エリート外交官の激愛~秘密の一夜で身ごもった子ごと愛されています~
「そういえば、『やっちゅける』とか『たまちいをこねりゅ』とか言ってましたね。お母さん、さすがです。海翔くんがお絵かき好きになってくれて嬉しいです」

「ちょっと極端ですけどね……」


首をすくめて苦笑いした瑞希は、視線を海翔に戻した。

短くなった赤いクレヨンを小さな手で握りしめ、真剣な目をした海翔が画用紙にグルグルと円を描いている。

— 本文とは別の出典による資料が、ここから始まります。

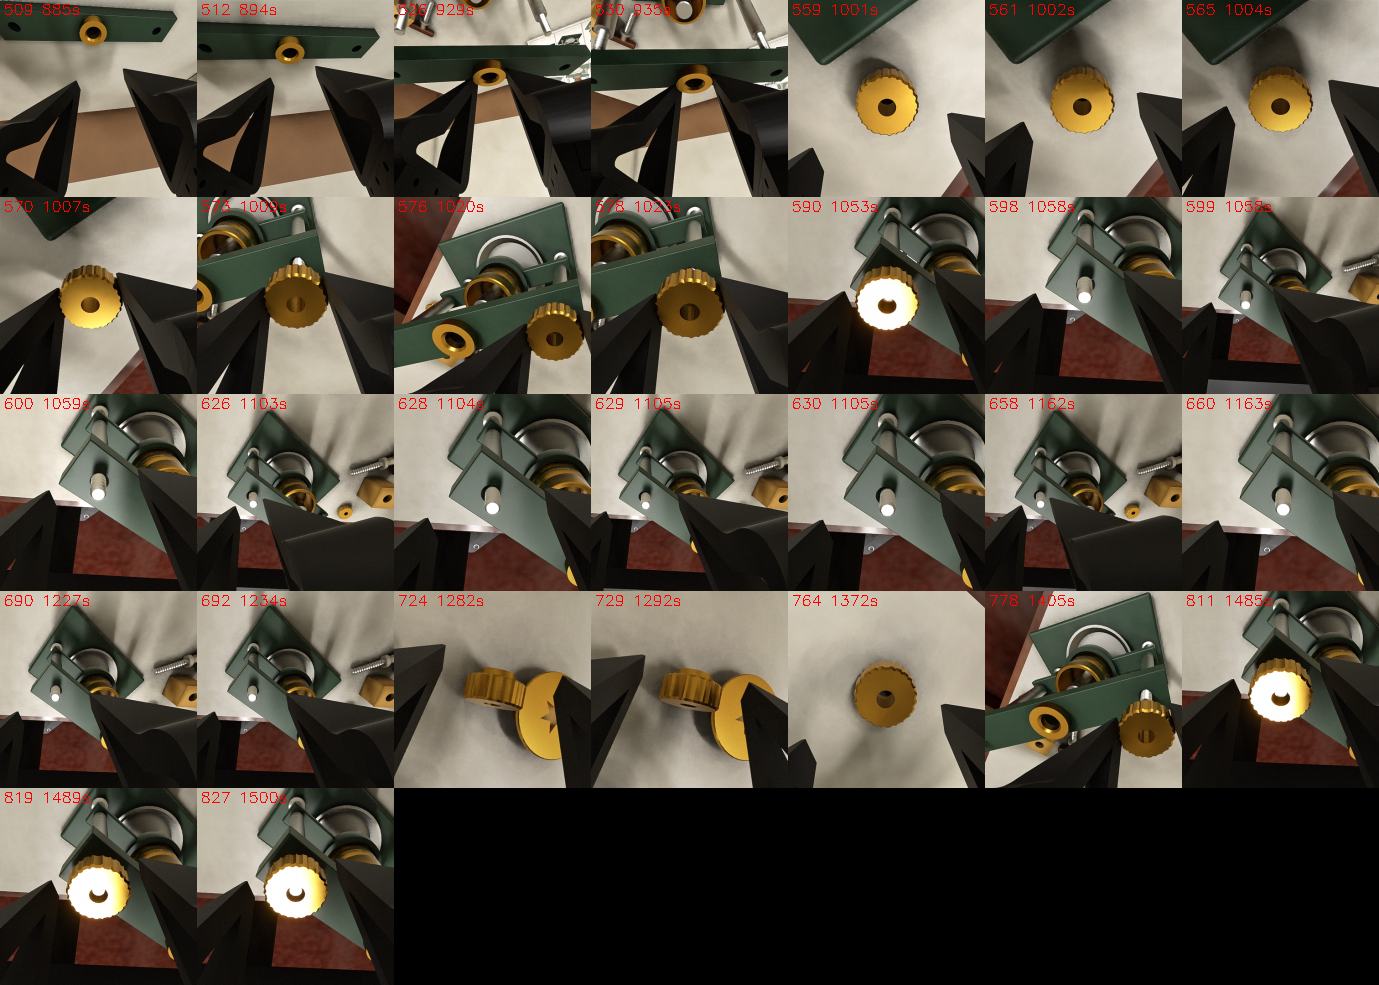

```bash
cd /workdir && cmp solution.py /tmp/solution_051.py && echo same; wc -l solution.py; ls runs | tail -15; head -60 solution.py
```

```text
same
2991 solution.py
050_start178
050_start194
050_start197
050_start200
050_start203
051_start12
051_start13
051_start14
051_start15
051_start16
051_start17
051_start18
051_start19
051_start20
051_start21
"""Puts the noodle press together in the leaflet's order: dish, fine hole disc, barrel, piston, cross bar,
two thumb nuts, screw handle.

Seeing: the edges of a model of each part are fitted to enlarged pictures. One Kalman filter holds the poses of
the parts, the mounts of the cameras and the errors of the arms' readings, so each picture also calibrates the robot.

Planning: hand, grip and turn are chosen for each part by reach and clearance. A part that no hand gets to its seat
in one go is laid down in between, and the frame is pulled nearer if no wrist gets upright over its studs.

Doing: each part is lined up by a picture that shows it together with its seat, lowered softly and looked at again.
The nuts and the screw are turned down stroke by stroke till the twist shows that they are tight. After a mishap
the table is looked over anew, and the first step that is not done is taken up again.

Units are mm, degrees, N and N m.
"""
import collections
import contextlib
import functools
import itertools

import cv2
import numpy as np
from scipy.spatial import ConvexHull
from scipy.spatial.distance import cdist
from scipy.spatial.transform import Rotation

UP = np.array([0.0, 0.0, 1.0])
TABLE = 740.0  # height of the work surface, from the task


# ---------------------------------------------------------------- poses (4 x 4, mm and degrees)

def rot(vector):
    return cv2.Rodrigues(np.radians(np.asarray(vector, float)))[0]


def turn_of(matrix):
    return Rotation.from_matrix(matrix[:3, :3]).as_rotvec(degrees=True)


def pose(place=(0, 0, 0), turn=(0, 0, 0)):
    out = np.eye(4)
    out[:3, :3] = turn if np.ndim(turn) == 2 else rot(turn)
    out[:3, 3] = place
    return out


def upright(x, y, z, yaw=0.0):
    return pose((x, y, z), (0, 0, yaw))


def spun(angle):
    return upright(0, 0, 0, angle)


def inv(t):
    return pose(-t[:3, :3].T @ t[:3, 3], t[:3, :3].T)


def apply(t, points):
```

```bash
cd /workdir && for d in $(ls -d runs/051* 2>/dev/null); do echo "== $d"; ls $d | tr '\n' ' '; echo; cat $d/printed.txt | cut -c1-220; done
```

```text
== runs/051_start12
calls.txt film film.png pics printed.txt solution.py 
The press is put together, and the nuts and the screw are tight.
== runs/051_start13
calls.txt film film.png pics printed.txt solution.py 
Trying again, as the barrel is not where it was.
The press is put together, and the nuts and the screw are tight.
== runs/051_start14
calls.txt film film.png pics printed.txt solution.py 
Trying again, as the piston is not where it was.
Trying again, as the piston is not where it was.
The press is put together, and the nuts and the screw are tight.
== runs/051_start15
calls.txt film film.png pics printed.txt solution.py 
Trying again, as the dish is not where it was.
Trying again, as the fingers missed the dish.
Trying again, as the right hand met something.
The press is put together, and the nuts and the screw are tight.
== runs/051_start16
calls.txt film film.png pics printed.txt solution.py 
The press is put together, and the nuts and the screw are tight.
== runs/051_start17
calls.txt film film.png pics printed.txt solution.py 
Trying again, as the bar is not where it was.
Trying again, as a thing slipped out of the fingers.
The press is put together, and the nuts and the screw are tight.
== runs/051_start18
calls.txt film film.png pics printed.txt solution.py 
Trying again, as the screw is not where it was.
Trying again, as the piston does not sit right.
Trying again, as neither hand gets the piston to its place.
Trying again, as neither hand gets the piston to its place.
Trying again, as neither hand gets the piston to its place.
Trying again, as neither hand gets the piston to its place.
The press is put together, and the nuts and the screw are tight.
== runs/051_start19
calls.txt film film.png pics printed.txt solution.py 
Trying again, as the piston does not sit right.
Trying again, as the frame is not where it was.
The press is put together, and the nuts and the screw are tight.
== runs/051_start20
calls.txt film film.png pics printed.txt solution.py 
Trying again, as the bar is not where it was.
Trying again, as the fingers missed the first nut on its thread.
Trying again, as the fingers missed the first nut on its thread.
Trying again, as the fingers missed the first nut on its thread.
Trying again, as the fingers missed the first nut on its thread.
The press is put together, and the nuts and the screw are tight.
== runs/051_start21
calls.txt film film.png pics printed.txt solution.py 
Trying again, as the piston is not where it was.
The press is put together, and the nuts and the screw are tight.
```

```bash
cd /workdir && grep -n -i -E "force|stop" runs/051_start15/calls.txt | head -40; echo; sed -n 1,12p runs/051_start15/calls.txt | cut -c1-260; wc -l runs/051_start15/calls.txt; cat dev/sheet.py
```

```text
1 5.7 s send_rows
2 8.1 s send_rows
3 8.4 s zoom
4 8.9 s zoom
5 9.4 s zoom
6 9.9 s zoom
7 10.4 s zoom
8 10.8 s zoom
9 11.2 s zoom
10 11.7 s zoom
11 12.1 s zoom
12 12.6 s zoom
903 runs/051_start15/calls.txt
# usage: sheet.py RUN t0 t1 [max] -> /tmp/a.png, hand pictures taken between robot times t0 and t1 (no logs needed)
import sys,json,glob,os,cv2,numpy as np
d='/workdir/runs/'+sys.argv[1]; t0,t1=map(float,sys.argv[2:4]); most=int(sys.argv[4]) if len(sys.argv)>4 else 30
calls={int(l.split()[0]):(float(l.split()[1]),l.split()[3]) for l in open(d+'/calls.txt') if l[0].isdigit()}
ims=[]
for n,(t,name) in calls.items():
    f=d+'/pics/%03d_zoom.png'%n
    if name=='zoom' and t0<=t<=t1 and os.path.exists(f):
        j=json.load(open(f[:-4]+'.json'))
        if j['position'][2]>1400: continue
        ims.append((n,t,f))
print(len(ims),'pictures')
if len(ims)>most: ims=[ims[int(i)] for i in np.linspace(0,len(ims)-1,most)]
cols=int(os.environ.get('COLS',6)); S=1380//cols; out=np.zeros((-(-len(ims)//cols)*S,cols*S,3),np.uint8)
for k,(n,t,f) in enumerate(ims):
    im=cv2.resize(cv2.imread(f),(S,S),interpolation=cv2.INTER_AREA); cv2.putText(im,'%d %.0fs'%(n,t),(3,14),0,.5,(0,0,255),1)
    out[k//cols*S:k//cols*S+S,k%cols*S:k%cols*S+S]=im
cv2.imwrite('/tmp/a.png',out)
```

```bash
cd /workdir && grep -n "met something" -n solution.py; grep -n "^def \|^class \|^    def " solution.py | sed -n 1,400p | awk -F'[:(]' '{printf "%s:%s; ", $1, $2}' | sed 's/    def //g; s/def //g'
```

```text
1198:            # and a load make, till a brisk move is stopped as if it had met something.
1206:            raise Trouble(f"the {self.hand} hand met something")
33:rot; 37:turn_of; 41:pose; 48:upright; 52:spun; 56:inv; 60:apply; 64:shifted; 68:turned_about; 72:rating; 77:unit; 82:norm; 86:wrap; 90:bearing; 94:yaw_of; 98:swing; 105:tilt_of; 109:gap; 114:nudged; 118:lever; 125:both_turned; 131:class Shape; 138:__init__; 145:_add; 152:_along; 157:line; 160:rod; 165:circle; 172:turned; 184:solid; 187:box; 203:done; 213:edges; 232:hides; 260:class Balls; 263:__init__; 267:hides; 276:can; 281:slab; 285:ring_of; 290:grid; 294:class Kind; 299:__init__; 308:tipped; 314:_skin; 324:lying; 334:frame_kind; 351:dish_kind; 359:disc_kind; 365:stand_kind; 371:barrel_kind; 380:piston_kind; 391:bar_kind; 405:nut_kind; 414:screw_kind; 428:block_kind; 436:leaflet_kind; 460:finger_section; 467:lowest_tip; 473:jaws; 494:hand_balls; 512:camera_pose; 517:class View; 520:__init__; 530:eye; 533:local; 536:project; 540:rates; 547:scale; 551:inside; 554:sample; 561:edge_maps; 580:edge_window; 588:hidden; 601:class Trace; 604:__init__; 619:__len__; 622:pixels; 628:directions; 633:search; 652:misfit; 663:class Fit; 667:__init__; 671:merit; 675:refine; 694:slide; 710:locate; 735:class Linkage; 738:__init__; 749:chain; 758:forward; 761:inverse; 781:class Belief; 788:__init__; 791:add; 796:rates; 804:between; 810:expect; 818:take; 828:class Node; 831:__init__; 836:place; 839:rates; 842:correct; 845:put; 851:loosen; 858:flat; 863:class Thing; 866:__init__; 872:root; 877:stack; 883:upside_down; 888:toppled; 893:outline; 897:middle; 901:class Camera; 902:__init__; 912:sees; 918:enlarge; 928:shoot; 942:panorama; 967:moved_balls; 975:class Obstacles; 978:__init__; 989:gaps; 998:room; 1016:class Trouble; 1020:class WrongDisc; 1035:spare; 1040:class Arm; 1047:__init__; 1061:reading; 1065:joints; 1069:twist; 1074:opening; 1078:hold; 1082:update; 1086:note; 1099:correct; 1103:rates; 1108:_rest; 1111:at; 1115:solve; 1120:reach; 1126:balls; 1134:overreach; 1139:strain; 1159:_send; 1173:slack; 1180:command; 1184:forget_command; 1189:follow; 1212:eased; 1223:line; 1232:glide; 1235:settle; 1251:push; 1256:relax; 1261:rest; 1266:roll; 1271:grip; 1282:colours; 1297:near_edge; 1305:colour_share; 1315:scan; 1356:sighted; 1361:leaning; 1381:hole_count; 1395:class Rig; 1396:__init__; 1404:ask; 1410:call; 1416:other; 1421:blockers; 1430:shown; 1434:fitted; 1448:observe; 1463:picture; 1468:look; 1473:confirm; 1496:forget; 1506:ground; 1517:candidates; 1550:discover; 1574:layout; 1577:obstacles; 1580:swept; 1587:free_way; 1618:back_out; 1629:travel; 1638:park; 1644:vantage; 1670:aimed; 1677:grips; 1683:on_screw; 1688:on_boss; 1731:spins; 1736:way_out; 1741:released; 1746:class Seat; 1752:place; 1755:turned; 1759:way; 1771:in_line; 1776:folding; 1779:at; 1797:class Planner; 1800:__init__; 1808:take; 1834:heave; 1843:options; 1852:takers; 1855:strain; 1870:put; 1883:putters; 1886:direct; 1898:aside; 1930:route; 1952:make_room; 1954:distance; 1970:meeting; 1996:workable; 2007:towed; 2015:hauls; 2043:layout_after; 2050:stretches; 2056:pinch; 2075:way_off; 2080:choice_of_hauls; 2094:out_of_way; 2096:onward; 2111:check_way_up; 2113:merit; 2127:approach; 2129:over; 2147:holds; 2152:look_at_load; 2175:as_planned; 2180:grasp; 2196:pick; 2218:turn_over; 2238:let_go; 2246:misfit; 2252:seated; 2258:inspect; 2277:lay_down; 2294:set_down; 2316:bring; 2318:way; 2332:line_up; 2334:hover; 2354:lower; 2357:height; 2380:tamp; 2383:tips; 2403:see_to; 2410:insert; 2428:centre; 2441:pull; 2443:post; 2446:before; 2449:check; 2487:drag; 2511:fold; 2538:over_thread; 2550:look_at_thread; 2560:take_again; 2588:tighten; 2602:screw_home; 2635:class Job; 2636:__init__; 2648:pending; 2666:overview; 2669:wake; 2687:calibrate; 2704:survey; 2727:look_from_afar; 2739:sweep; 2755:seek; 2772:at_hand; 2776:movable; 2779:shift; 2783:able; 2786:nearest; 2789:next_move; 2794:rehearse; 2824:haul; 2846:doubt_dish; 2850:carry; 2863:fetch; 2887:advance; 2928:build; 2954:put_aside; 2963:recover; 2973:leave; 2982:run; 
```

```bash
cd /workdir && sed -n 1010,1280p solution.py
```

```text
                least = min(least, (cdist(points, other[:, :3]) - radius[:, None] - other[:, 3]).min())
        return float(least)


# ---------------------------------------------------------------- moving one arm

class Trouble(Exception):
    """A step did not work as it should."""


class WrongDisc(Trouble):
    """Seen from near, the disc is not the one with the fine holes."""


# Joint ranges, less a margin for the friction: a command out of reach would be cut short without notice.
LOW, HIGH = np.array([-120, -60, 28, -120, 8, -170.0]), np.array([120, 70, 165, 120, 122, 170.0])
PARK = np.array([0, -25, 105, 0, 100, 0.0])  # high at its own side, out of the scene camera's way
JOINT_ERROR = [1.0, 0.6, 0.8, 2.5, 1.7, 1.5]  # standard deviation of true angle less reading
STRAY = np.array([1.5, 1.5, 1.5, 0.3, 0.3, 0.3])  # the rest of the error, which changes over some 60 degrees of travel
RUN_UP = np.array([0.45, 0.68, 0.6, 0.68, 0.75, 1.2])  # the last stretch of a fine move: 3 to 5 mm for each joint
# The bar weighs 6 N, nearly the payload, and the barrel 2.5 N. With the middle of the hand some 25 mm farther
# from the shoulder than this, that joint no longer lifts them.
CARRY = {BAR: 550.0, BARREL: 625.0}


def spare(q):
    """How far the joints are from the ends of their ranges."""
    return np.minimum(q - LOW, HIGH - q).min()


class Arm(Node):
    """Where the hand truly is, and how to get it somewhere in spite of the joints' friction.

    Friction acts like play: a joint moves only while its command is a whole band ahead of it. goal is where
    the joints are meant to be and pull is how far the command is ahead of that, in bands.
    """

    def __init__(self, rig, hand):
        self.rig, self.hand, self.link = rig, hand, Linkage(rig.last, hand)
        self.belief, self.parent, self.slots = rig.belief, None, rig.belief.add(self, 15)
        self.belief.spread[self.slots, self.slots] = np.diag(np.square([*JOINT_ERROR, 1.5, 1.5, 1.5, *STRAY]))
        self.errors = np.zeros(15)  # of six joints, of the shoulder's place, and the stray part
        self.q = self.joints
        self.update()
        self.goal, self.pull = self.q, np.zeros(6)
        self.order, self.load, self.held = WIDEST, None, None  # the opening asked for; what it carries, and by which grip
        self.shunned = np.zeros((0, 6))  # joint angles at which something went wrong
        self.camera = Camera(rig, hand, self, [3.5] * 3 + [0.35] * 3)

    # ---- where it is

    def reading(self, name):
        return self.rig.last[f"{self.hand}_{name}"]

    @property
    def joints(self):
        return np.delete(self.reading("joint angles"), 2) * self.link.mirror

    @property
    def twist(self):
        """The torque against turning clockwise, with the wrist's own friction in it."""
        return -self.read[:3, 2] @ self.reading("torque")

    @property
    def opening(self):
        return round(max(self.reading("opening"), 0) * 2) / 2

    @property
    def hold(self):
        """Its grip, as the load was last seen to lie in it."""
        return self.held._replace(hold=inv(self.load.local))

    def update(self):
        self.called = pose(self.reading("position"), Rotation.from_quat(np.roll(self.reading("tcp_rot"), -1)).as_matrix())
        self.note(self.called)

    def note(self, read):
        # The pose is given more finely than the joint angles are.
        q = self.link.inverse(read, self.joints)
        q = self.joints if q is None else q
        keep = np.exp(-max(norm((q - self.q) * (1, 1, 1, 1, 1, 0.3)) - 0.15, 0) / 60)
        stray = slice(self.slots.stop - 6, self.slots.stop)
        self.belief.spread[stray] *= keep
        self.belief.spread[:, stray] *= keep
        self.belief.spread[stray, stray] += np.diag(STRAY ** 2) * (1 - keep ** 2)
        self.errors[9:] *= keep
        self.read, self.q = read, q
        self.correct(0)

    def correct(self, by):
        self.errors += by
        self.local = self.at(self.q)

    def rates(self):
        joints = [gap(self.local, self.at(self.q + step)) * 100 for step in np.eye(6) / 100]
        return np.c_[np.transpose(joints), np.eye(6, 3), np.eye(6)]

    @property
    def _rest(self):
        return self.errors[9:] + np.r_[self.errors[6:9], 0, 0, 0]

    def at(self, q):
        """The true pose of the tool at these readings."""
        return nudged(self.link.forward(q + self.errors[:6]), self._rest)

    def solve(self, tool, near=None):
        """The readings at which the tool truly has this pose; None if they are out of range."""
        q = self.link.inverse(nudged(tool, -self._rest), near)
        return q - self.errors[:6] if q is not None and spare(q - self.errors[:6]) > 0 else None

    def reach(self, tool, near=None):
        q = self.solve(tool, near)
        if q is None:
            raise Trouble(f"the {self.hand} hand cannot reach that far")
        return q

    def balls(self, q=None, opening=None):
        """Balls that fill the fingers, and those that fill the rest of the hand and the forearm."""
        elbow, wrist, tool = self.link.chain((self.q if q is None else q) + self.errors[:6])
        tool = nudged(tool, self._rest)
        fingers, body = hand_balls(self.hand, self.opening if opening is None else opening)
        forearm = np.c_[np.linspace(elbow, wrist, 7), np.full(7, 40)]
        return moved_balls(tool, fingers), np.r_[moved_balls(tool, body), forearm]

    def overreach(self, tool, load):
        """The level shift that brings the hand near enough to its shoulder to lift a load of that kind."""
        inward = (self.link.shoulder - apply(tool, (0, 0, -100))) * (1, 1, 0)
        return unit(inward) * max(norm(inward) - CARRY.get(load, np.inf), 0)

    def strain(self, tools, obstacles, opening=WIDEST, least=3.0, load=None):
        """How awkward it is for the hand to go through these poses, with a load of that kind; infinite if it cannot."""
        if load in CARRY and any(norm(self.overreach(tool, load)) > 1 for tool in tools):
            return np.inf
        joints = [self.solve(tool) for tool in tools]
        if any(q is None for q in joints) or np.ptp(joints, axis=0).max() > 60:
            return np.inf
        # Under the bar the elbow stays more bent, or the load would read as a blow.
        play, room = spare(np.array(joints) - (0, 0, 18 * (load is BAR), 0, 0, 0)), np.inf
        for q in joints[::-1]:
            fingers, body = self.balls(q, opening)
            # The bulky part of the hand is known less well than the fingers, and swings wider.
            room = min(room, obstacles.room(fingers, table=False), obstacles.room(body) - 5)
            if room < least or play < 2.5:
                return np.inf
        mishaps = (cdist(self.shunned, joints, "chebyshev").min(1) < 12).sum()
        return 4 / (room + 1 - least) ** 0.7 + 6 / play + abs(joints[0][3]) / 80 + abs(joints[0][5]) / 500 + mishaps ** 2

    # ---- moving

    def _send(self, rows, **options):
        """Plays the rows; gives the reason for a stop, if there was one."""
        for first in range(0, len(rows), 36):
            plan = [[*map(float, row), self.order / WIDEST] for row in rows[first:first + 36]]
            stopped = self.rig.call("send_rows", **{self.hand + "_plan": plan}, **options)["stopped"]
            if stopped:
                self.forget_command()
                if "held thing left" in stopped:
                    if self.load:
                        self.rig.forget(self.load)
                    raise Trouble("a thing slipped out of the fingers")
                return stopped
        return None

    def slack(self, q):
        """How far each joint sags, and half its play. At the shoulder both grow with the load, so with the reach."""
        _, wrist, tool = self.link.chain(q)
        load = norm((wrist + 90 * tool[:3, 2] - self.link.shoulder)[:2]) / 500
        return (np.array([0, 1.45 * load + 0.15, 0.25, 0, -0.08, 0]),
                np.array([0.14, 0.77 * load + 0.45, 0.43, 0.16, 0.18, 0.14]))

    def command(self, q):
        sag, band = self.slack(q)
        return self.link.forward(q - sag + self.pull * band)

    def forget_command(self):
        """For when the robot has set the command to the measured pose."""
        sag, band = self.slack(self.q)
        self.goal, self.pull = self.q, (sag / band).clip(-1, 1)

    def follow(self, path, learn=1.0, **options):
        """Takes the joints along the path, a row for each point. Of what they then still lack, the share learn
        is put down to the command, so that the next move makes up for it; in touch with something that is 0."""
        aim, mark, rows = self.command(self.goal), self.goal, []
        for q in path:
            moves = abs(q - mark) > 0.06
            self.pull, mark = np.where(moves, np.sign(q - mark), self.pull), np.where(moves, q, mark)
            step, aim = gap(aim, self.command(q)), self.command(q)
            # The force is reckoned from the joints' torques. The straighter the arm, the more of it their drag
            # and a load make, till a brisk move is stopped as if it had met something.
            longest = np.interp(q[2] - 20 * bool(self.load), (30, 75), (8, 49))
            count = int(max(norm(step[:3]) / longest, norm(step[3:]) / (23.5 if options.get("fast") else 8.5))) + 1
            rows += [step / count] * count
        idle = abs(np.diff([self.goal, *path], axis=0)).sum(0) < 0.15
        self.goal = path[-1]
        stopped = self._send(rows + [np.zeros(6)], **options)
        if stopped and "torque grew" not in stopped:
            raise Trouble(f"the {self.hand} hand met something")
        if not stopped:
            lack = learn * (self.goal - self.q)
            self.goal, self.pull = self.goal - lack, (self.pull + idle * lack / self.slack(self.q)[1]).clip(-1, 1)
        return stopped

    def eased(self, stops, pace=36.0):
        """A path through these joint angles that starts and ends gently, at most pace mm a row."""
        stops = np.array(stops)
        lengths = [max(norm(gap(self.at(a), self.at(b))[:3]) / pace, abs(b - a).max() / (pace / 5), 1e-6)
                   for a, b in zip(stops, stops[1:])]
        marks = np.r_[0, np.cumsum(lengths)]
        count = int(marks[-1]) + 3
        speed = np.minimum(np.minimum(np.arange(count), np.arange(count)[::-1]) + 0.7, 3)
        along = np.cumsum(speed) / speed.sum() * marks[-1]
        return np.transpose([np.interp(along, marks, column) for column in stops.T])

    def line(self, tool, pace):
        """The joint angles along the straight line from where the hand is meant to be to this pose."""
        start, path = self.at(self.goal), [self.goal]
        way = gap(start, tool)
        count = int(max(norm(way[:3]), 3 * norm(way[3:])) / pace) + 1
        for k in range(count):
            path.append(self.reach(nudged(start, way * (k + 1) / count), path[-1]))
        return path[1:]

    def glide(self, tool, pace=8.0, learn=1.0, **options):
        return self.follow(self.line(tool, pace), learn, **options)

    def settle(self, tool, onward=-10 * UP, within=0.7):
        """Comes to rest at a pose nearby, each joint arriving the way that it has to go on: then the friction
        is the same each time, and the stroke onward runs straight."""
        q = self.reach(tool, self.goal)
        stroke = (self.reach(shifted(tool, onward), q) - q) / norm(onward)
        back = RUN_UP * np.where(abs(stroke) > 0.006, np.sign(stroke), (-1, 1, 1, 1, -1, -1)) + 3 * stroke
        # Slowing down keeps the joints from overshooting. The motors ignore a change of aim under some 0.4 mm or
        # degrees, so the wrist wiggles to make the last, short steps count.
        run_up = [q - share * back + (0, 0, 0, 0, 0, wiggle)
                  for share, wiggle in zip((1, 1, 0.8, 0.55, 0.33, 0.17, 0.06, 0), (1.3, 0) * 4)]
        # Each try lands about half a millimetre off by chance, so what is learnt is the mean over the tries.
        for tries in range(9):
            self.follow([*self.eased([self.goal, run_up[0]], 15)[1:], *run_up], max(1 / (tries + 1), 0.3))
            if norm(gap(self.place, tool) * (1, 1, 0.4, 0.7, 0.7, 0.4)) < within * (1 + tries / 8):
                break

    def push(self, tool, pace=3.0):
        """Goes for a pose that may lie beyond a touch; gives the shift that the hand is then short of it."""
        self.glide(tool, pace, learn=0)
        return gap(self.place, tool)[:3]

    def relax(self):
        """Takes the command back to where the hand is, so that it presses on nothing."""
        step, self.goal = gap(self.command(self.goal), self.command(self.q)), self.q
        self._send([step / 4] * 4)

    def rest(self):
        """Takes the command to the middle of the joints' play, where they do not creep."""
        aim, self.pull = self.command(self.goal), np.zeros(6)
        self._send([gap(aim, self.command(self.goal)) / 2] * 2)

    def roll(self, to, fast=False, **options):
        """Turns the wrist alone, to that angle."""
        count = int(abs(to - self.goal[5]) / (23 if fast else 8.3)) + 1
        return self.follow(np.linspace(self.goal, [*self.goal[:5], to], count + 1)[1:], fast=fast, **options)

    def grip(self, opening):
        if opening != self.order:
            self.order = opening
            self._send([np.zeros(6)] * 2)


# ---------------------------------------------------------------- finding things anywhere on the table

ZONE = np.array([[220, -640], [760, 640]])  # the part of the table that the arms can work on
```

お迎えにも気づかない集中力に、瑞希は驚き感心していた。

(二歳でこの集中力。ただものじゃない予感。布施さんに似たのかな)

海翔の顔のパーツは、瑞希より布施に似ていると思っていた。

今は可愛らしいが、将来的に美男子になりそうな整った目鼻立ちをしている。

イヤイヤ期に突入した二歳児では、クールな布施と性格が似ているとは思えなかったが、集中力も布施譲りかもしれない。

外交上の問題発生で省内に緊張が走った時、問題解決に向けての道筋を作っていた布施が怖いくらいの集中力を発揮していたのを思い出す。

海翔と布施が重なって見えて、瑞希の目が潤みそうになった。